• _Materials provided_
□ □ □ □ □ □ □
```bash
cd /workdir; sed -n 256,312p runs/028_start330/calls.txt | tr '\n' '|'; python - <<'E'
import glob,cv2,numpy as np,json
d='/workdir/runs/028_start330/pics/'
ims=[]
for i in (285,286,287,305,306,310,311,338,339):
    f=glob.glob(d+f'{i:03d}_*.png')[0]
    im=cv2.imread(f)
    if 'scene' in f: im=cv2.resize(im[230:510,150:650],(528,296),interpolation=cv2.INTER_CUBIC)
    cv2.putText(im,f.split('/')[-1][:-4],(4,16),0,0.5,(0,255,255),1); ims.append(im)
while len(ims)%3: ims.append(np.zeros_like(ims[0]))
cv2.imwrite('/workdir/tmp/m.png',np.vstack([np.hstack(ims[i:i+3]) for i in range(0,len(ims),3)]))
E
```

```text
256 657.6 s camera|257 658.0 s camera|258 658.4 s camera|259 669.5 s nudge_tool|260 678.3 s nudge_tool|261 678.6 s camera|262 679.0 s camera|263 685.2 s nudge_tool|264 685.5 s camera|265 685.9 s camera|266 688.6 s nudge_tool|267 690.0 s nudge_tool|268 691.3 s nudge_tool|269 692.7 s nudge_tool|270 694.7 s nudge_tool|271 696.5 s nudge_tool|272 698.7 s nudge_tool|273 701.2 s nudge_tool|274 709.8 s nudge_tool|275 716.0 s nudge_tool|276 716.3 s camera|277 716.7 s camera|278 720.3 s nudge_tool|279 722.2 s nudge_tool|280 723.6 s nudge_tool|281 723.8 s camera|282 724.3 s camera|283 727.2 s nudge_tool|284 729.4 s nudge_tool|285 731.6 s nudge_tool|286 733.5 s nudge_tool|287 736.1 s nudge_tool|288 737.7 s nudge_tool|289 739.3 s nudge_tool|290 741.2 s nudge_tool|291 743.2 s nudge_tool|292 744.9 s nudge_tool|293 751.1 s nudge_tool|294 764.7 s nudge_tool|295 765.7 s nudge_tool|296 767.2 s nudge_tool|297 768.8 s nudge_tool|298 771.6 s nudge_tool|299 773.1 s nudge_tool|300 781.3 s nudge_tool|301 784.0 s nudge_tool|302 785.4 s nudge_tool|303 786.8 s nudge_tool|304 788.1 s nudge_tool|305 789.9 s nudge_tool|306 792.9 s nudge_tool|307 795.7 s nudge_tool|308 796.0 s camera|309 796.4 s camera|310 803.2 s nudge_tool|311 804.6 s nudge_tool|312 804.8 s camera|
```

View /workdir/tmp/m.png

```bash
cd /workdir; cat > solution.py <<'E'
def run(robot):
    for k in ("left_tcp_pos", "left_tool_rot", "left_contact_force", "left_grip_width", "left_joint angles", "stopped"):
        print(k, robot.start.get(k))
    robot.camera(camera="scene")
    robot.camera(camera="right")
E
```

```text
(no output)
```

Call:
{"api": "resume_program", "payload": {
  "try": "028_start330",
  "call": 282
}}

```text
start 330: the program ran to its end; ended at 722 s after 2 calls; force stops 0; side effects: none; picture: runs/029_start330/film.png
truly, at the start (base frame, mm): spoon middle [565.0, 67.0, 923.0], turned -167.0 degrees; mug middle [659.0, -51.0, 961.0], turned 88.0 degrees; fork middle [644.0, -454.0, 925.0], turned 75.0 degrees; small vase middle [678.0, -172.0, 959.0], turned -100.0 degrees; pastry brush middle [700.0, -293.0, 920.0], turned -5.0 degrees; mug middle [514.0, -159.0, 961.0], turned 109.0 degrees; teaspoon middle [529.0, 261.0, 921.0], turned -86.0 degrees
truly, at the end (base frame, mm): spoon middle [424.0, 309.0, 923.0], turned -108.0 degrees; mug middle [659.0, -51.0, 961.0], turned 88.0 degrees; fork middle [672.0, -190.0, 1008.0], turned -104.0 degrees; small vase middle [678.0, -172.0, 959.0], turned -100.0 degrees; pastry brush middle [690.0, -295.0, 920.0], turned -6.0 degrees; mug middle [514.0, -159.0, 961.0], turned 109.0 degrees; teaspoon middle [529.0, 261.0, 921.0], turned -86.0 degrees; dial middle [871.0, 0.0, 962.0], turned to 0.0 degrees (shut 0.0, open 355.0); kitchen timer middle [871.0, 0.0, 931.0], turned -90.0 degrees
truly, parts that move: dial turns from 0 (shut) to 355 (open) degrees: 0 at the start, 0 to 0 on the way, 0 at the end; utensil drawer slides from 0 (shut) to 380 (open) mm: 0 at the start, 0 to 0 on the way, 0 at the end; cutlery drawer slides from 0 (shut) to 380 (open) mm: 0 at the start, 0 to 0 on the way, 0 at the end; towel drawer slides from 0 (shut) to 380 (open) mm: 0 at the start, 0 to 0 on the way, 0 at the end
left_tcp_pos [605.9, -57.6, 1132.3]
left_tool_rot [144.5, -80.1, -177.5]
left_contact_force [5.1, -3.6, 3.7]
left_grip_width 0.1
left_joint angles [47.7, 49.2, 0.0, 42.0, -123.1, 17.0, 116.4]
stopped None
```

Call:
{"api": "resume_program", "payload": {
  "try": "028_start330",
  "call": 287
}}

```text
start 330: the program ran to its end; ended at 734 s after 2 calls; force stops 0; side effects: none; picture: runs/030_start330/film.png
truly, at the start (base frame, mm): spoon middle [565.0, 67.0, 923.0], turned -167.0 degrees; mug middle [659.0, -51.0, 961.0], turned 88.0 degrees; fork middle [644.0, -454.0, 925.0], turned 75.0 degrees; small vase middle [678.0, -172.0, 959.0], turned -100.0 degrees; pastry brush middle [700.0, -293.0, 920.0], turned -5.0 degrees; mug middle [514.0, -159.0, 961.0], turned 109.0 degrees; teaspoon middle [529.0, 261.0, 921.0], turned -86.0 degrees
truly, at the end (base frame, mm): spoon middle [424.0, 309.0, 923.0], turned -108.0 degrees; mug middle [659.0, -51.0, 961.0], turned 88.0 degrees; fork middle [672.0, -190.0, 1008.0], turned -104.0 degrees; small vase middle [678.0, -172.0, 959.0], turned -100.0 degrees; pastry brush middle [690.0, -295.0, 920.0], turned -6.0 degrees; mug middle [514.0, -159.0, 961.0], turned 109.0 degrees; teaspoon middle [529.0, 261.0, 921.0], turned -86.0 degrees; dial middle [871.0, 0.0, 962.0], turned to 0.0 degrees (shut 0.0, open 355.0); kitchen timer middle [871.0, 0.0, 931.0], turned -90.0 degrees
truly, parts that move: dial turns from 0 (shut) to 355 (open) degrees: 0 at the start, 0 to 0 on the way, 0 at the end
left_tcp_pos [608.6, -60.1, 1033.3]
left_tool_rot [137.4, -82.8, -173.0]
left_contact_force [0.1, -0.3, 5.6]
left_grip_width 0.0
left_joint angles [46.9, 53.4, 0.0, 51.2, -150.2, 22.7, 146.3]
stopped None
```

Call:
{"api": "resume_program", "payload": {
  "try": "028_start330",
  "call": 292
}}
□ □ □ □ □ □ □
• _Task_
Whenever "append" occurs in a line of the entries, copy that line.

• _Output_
    cv2.putText(im,f.split('/')[-1][:-4],(4,16),0,0.5,(0,255,255),1); ims.append(im)
while len(ims)%3: ims.append(np.zeros_like(ims[0]))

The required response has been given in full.